Mistral employee and open-source contributor since many years here.

Just want to chime in here to give some more context. The reasons for this PR are as follows:

1.) Freedom for the user to pick
The way I understand open-source is to give users the freedom to decide which format to use. In this PR we don't force users to use the mistral format we just give the opportunity to do. Before this PR it would have been impossible to convert a Mistral model without using the chat template. With this PR one can both use community chat templates and "mistral-certified" format. This PR doesn't delete community templates for mistral models - it just gives the user the possibility to decide between the two. Users valuing correctness with a server setup will want to prefer mistral-common server + ggml model server. Users that want to only rely on a single file will want to prefer community chat templates

2.) Correctness
As outlined by @ggerganov here: #14737 (comment) and by @juliendenize above, "ensured correctness" is the main reason why someone would want to use mistral_common. New mistral models will simply not have chat template support out of the box as we don't have the time to do the conversion. Arguably the format is also quite error prone. Putting some links showcasing how often new model releases need to fix chat templating:

It's totally normal that mistakes are made during releases, but arguably chat templates are hard to test and very often need to be corrected a couple days after. A well-tested library with Pydantic objects is safer here.

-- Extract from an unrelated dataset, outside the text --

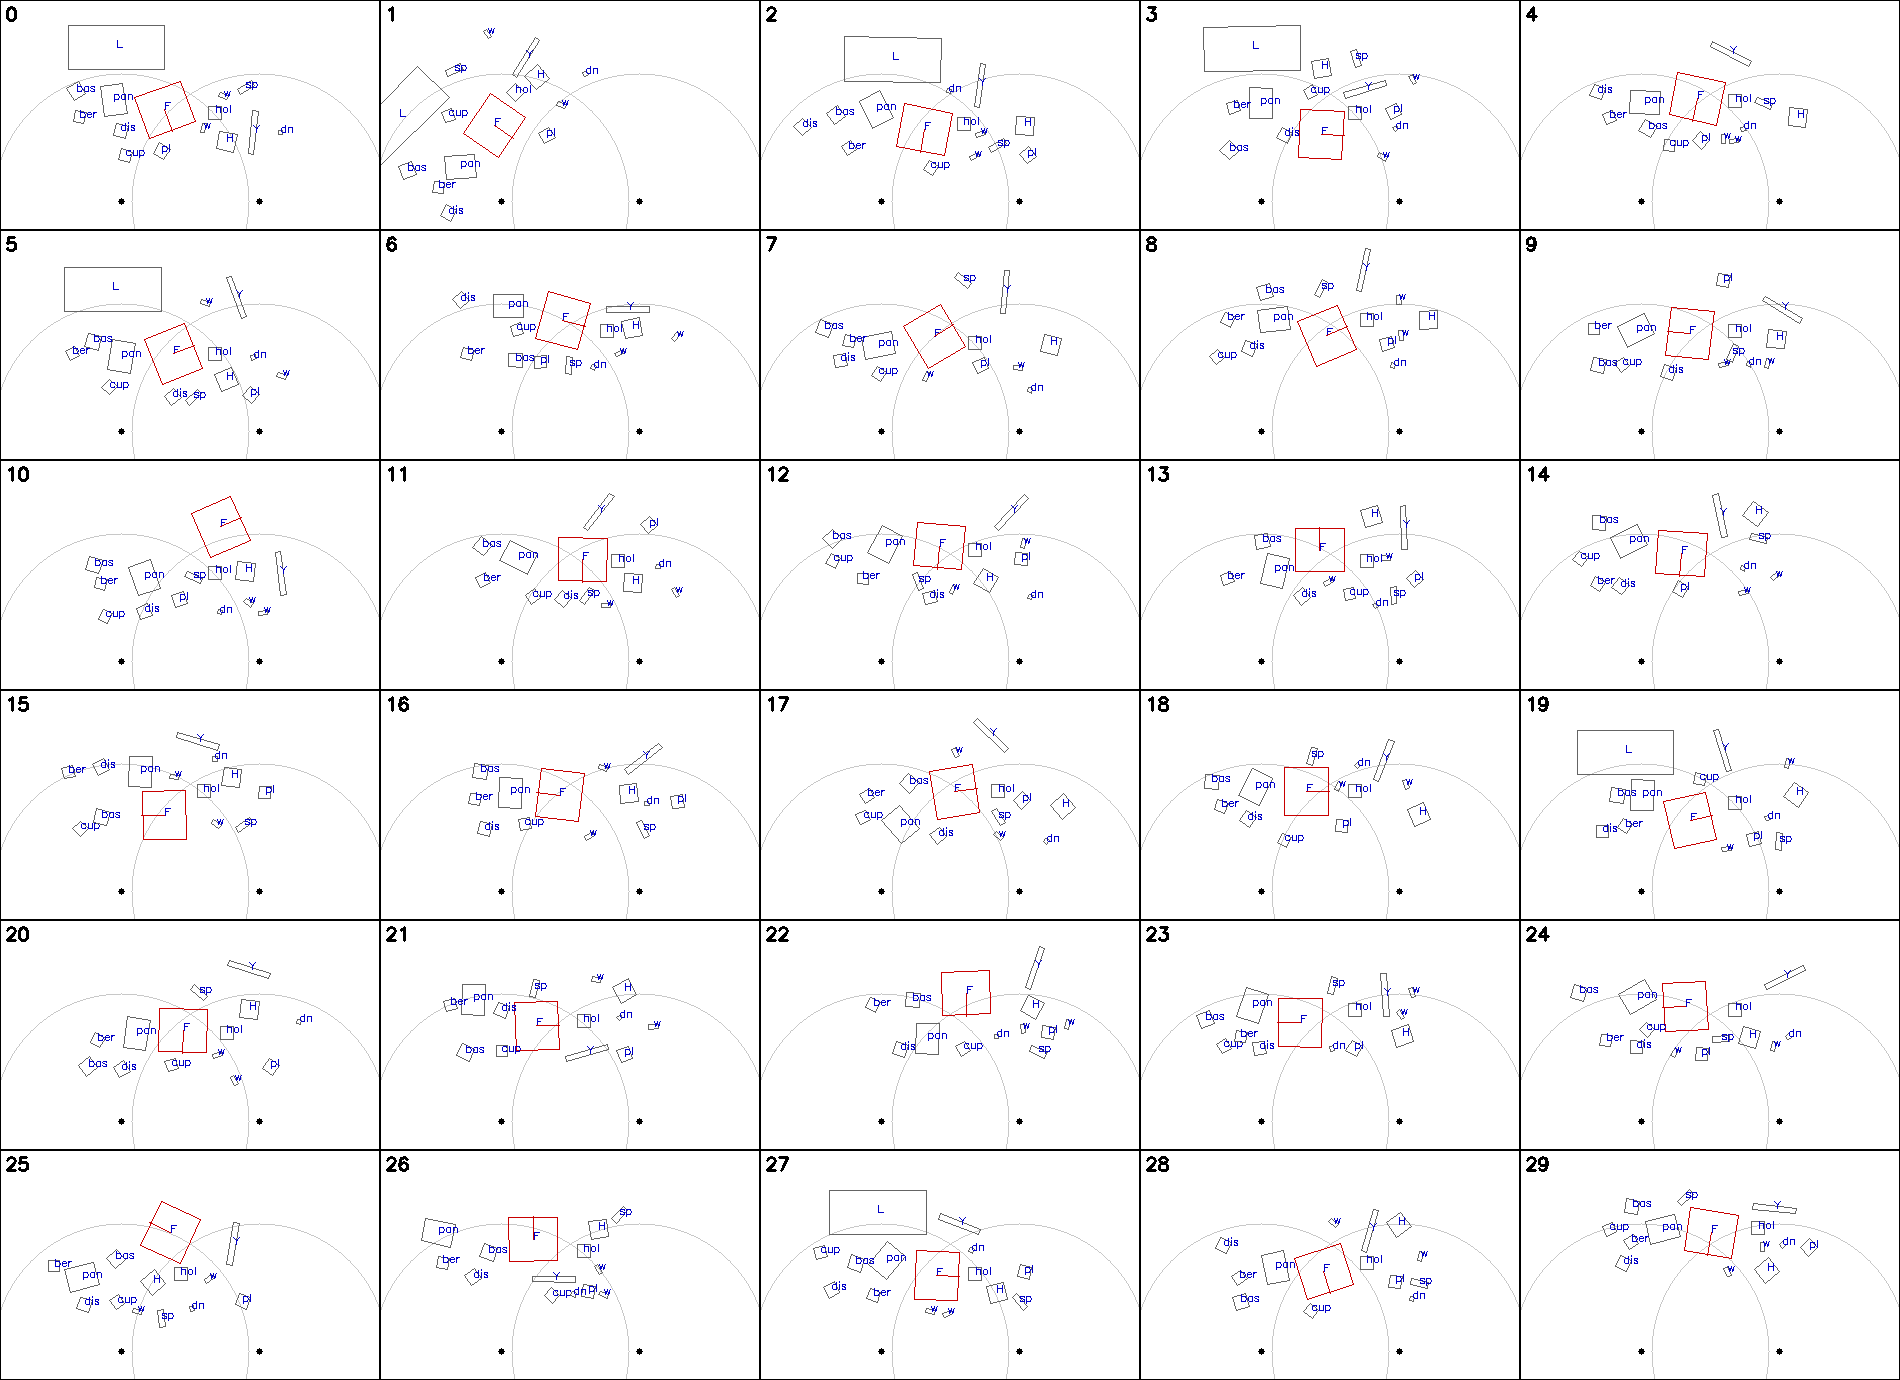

For example, right now the v13 chat template defaults to an unsloth devstral version (here). This community chat template is a) incorrect for our latest reasoning model here as we need think chunks for reasoning. The chat template would silently be loaded and give silent errors. b) It'll be wrong for future v13 releases where we might want to add more features.

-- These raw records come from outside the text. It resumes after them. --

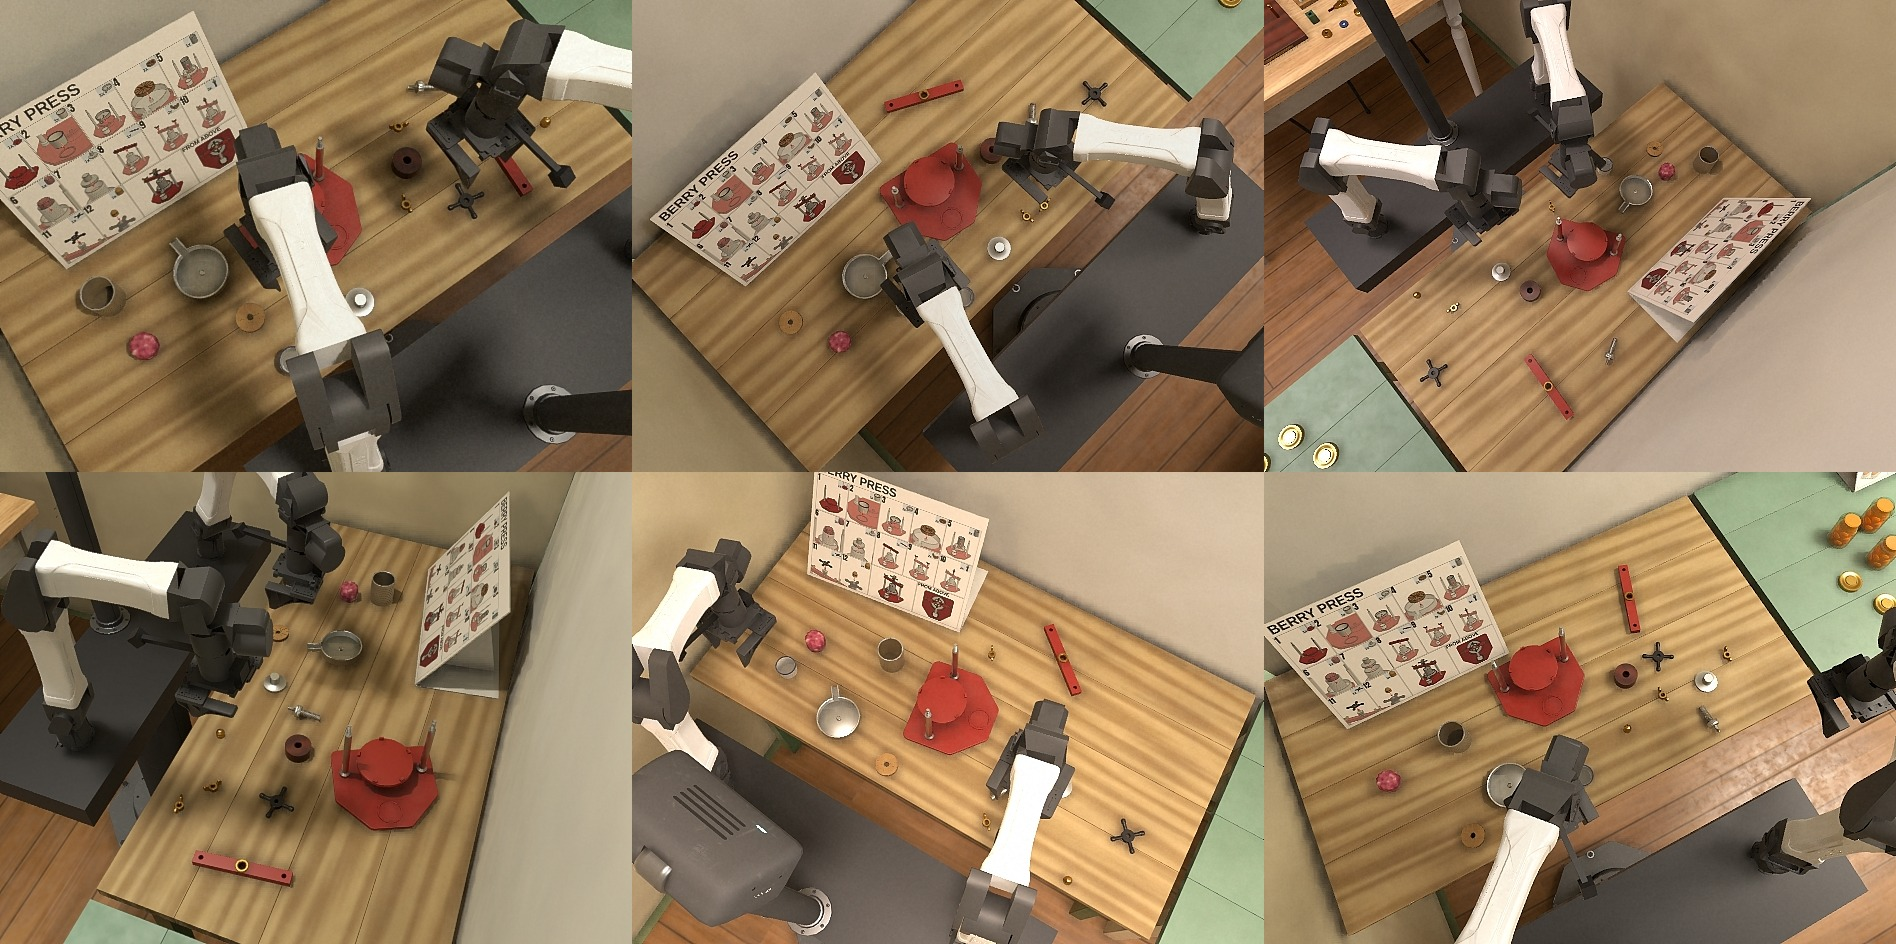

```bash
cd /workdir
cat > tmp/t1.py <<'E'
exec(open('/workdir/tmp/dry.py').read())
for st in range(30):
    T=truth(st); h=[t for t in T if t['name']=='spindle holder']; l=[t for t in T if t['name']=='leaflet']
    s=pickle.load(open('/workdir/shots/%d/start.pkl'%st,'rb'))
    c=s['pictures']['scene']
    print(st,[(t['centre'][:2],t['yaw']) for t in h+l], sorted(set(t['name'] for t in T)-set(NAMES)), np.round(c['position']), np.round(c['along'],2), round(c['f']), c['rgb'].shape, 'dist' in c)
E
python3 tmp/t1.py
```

If llama.cpp wants to force every model provider to use chat templates, it'll be hard for us to release ggml weights and users will have to rely on untested community versions which will often only be corrected a couple days after the release.

3.) Dependency injection
If we can inject chat templating logic via mistral_common we would not need to open a PR to llama.cpp upon releases and new models would be supported out of the box just by updating mistral_common. Also you have 0 maintenance to do for mistral_common. In addition it would make it easier for the community to create correct chat templates because they will always have a working & correct reference implementation with mistral_common. So it should be quite easy to make the correct chat template with unit testing.

4.) Flexibility
I would also make a case that it's good to also provide flexibility for the user to just send tokens and receive tokens back for inference. This is done in both vllm and transformers (which also both support mistral_common since some time).
OpenAI recently released Harmony: https://github.com/openai/harmony which is a replacement for chat templates as well. Forcing the community to stick to chat templates restricts use cases IMO.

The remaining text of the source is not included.